Luckily this episode also found time for some GRATUITOUS PUG FOOTAGE.
Aw yeah, baby, that’s the good stuff. Smart work by the producers. It’s a lot easier to stomach the Death Star going about its business destroying planets when you remind us that the Death Star used his prize money from last season to pay for his pug’s eye operation. God bless Buddha and his wife, Keitha— er, Rebecca. (This is going to be really funny for the six people who understand that Flight of the Conchords reference).
Anyway, it was mostly another ho-hum style victory for Buddha, winning both the $10 grand from “our friends at Finish,” (shit, man, time to open your own pug rescue) and the eventual challenge.
Did you really think anyone else was going to beat Team Buddha in Wellie challenge? That’s what Buddha calls Beef Wellingtons, by the way, one of those perfectly charming Australianisms that make you wonder how any of the rest of us could’ve missed them. The first time I heard an Australian call my sunglasses “sunnies” I thought yep, that seems right. That nation of provincial ex-cons are the absolute kings of slang. No one touches them.

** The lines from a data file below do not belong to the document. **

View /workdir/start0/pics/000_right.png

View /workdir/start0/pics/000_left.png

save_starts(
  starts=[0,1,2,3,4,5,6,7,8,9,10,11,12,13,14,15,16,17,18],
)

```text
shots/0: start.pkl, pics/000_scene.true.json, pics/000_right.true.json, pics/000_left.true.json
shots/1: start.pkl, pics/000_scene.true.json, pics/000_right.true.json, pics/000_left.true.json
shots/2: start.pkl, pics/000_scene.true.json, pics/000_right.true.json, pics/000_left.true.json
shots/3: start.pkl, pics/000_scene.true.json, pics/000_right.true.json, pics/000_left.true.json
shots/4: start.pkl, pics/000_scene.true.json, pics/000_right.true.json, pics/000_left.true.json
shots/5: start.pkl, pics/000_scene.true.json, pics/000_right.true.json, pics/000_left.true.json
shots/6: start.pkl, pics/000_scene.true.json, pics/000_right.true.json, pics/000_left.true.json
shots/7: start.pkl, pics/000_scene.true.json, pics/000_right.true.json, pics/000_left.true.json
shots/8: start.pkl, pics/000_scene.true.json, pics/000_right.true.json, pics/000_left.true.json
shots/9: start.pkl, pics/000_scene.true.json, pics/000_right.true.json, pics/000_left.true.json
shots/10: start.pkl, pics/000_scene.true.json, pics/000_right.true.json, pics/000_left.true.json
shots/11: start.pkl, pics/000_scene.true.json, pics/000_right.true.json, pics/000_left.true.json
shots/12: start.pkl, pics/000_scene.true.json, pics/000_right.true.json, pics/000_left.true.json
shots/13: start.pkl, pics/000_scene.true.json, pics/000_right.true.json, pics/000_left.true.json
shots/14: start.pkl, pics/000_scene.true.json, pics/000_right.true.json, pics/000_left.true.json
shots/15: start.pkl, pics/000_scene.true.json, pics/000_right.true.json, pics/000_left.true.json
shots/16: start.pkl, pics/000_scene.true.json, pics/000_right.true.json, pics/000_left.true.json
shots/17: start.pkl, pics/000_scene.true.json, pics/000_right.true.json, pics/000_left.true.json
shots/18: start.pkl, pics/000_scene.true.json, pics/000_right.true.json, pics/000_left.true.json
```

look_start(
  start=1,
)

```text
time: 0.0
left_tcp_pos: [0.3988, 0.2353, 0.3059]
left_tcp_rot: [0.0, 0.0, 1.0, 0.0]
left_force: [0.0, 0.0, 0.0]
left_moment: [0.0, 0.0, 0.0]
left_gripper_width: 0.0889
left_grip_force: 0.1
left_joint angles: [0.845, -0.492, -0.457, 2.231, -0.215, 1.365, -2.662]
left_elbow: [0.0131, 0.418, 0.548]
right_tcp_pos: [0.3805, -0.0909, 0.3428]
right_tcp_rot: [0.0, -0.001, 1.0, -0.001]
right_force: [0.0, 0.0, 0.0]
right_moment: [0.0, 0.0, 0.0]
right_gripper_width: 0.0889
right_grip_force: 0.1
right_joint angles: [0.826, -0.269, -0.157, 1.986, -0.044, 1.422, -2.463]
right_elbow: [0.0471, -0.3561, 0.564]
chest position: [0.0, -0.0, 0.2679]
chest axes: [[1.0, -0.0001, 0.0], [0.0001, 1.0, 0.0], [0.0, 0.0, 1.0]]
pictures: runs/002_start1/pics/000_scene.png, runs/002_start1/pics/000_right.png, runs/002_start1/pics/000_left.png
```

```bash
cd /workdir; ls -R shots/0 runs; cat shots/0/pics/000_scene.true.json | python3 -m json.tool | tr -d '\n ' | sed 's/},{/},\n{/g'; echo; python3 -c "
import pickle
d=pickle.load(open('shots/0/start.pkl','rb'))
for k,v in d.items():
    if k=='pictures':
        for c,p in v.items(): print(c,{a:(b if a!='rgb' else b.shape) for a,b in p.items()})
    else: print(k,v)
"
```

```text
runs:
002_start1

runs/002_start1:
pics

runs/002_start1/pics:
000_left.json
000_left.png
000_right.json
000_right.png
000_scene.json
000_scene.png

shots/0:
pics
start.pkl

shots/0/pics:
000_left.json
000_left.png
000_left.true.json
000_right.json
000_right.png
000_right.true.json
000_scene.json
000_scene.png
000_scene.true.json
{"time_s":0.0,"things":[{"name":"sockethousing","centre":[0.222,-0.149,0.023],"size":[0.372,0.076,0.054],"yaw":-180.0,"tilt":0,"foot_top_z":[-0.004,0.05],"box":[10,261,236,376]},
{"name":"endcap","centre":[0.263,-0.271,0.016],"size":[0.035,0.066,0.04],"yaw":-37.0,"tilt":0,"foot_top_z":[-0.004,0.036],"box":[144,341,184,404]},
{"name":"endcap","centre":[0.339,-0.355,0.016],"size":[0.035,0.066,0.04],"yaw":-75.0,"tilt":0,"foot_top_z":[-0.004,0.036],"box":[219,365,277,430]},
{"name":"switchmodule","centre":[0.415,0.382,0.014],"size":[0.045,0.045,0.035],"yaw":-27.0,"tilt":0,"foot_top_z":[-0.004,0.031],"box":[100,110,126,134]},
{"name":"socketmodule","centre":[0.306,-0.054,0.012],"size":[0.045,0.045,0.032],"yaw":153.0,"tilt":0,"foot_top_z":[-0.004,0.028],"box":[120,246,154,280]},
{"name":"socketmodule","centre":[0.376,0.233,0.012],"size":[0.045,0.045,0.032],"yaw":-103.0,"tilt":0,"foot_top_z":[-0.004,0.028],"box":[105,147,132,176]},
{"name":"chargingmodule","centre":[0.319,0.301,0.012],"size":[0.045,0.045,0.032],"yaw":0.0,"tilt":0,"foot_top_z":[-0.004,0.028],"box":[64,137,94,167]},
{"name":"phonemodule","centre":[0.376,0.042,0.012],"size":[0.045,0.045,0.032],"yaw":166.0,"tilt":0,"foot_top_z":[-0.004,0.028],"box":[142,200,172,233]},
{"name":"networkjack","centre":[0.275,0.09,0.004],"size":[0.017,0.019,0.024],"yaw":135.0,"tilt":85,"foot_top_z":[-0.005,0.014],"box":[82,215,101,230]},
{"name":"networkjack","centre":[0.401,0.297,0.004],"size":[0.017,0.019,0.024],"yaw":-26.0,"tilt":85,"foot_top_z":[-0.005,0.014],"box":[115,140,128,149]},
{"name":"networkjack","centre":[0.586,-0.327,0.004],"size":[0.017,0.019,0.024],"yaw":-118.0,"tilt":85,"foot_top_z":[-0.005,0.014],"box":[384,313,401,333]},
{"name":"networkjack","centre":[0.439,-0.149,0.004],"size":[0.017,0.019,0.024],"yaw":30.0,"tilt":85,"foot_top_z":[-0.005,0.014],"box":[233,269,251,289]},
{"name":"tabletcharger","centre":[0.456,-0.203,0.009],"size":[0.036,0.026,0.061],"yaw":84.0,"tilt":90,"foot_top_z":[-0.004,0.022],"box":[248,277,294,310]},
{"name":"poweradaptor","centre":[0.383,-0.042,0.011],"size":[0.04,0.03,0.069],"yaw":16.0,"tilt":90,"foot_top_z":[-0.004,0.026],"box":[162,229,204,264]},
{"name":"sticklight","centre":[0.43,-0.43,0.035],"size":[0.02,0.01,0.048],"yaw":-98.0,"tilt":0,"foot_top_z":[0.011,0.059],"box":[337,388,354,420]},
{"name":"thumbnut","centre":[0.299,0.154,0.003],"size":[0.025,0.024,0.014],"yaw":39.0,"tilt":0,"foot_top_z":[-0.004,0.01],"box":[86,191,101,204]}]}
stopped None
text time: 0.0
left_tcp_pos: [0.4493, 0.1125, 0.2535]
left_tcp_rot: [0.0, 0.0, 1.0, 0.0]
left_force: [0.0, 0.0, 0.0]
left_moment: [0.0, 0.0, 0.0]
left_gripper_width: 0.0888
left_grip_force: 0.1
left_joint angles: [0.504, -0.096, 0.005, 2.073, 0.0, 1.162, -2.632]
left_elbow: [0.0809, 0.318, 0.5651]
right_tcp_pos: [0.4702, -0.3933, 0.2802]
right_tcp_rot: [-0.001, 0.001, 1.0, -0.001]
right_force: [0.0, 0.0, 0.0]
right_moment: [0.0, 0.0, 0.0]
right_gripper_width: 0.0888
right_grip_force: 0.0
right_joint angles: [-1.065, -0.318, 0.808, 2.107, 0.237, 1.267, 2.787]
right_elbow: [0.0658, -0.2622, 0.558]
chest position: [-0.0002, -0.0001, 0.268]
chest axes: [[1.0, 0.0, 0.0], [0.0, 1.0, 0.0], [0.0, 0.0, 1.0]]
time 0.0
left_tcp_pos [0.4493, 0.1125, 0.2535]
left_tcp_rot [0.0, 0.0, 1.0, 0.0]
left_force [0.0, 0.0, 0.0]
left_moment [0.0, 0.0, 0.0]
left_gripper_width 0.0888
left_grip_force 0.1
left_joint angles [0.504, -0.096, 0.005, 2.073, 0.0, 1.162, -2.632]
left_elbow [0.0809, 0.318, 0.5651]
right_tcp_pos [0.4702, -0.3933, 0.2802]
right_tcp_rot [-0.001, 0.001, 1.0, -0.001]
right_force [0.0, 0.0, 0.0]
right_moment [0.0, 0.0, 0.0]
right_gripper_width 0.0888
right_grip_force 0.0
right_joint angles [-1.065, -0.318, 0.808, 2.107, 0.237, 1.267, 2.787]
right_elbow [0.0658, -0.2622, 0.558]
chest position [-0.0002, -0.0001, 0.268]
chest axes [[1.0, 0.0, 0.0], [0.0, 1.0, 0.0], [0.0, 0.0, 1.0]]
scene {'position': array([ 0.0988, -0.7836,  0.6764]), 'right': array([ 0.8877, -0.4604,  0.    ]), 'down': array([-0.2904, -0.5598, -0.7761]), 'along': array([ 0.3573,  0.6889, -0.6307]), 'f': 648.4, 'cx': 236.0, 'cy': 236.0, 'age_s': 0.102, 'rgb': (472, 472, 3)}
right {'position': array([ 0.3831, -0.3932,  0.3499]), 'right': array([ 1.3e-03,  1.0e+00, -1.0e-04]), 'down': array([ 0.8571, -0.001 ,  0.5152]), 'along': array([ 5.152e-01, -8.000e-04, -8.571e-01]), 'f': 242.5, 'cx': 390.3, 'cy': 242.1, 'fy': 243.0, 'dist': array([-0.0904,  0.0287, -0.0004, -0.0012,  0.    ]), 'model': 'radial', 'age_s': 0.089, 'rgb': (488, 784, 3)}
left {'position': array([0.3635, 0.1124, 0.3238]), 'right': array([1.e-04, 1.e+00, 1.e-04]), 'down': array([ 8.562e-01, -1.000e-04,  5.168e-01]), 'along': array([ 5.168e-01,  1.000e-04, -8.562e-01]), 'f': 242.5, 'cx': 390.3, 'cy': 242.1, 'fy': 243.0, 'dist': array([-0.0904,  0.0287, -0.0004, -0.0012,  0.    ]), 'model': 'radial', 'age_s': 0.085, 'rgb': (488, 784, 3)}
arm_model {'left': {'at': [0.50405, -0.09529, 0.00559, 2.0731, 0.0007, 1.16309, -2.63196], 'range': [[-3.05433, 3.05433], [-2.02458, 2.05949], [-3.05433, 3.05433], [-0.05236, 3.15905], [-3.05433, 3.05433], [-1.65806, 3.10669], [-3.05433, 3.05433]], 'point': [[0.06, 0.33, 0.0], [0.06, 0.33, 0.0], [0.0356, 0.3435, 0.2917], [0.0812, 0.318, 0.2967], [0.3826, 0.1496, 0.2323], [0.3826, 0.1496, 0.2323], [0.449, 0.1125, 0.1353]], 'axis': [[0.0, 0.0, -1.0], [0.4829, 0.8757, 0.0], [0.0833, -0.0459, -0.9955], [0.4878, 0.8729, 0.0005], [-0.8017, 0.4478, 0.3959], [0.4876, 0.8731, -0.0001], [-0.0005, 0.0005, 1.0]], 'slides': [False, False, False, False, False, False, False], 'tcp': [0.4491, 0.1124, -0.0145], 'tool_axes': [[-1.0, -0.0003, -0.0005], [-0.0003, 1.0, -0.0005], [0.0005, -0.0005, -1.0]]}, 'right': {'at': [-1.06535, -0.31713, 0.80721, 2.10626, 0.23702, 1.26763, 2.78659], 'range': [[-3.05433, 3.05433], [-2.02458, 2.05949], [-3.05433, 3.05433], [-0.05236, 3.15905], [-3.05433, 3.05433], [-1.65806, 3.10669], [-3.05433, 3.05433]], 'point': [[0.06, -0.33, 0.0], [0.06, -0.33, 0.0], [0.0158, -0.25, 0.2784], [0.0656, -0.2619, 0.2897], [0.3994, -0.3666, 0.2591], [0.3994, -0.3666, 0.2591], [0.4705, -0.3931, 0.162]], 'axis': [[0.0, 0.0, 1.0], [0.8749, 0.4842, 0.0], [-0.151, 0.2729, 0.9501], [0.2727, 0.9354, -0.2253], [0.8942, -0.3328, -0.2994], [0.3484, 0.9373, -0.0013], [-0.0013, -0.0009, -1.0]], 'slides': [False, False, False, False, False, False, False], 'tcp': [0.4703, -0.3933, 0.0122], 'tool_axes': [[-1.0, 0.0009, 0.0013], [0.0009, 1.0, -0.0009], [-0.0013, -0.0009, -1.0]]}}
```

I’m trying to think of other Top Chefs who seemed as destined for victory as Buddha. Brooke Williamson in her second run, maybe? She ended up winning, of course. Maybe that Finnish guy, Stefan Richter? He got overconfident in the finale and lost by a dessert. I suppose there’s a chance Buddha could get similarly cocky (I definitely don’t see him losing via dessert) but he seems too shrewd for that. TIME WILL TELL!
Vince stared out the window at a club-footed pigeon on the sill. He watched as it aimlessly bobbed up and down, preened and cooed at nothing. It flew away for a moment and returned with a small piece of hot-dog bun.
He rubbed his forehead and brushed away a strand of curly hair. "I need to book a haircut."
He then lunged at his own crotch, attempting Marilyn Manson-esque contortions he knew would be fruitless.
He sighed. Oh well. Maybe some day.
Sarah’s wine pours (for herself) are amazing. All the way to the top.